Listening to her use the words my husband bothered me. "He did. He told Captain Anderson and me about Billy witnessing the murder of his biological parents, then suffering abuse at the orphanage."
She seemed pained by what she was about to disclose. "What I doubt Darwin would have shared with you is how much trauma Billy has suffered since his arrival in this country."
"He didn't share any of that," I said.
She swallowed hard. " Darwin isn't the man you might think. He's very intelligent. He can be remarkably charming. But he's also very controlling. And he can be cruel."
I decided not to offer up the fact that Billy had shown me the welts on his back. I wanted to hear from Julia firsthand whether she believed Darwin Bishop was physically abusive. "Cruel, in what way?" I said.
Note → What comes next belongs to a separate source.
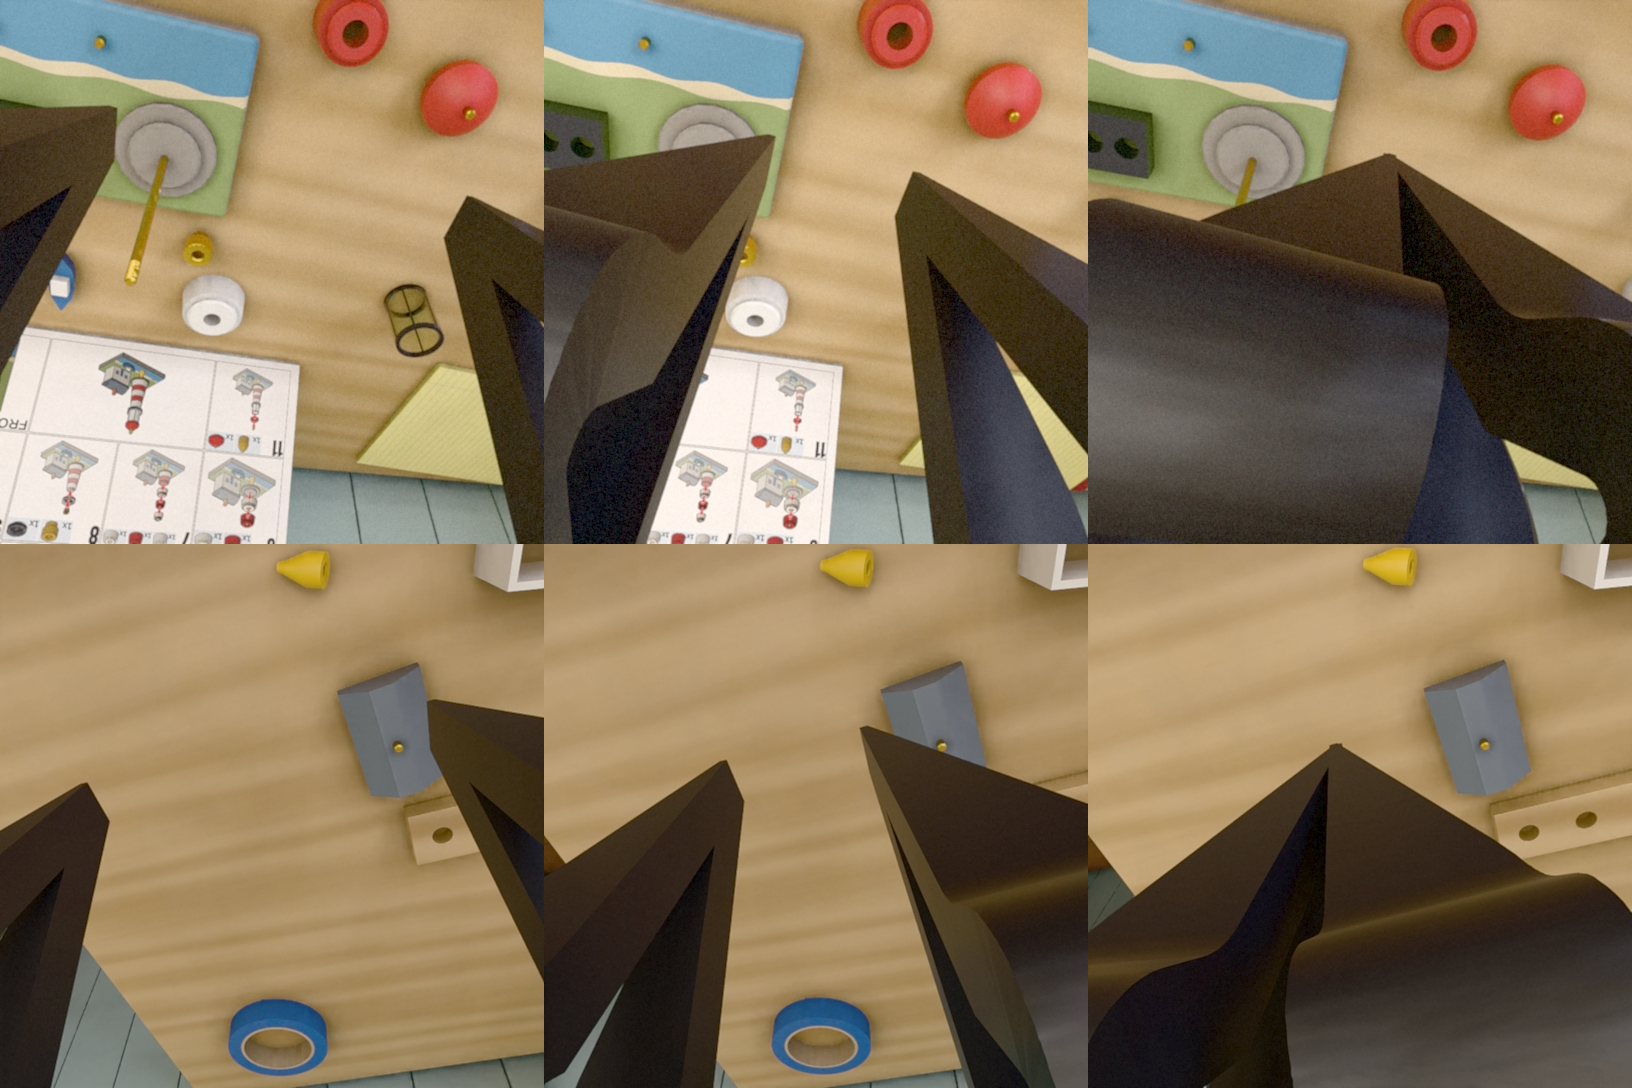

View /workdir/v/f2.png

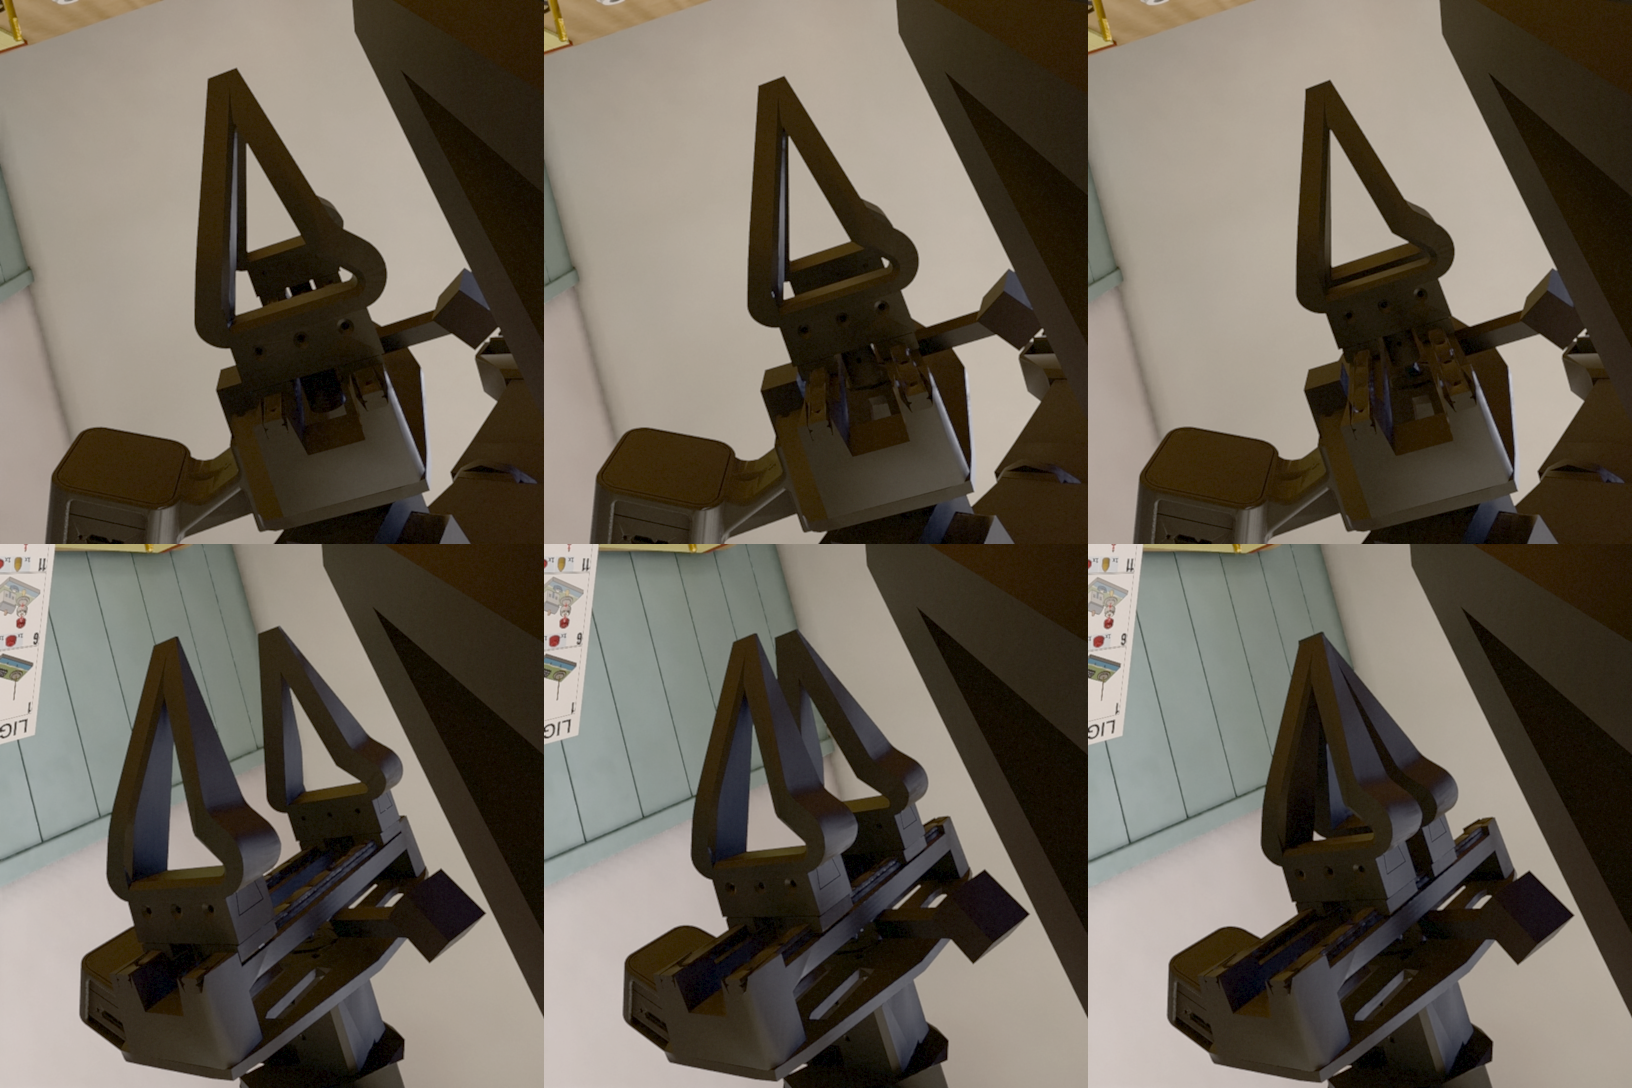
"His demands on the boys are extreme," she said. "He expects them to be perfect-in school, athletics, at home. He interprets any emotion other than pride and self-confidence as a sign of weakness." She shook her head. "My son, Garret, is competing in a tennis tournament today, completely against his will," she said. "He pleaded with his father to let him drop out. He's beside himself about the baby, of course. And he's worried about Billy having left the hospital. Win wouldn't hear of him not playing."
"Garret wouldn't defy him?"
"Never," she said. "That's a difference between Garret and Billy. Garret wouldn't risk Darwin 's temper."
"Tell me about his temper."
She dropped her gaze. "I called you because I sensed you were an extraordinary person, Frank. But this still isn't easy to talk about."
"Nothing shocks me anymore," I said.
She looked deep into my eyes-into me. "Why is that?"
"I've seen people at their worst, doing terrible things." Telling her about my pain felt like giving it to her, relieving myself of it.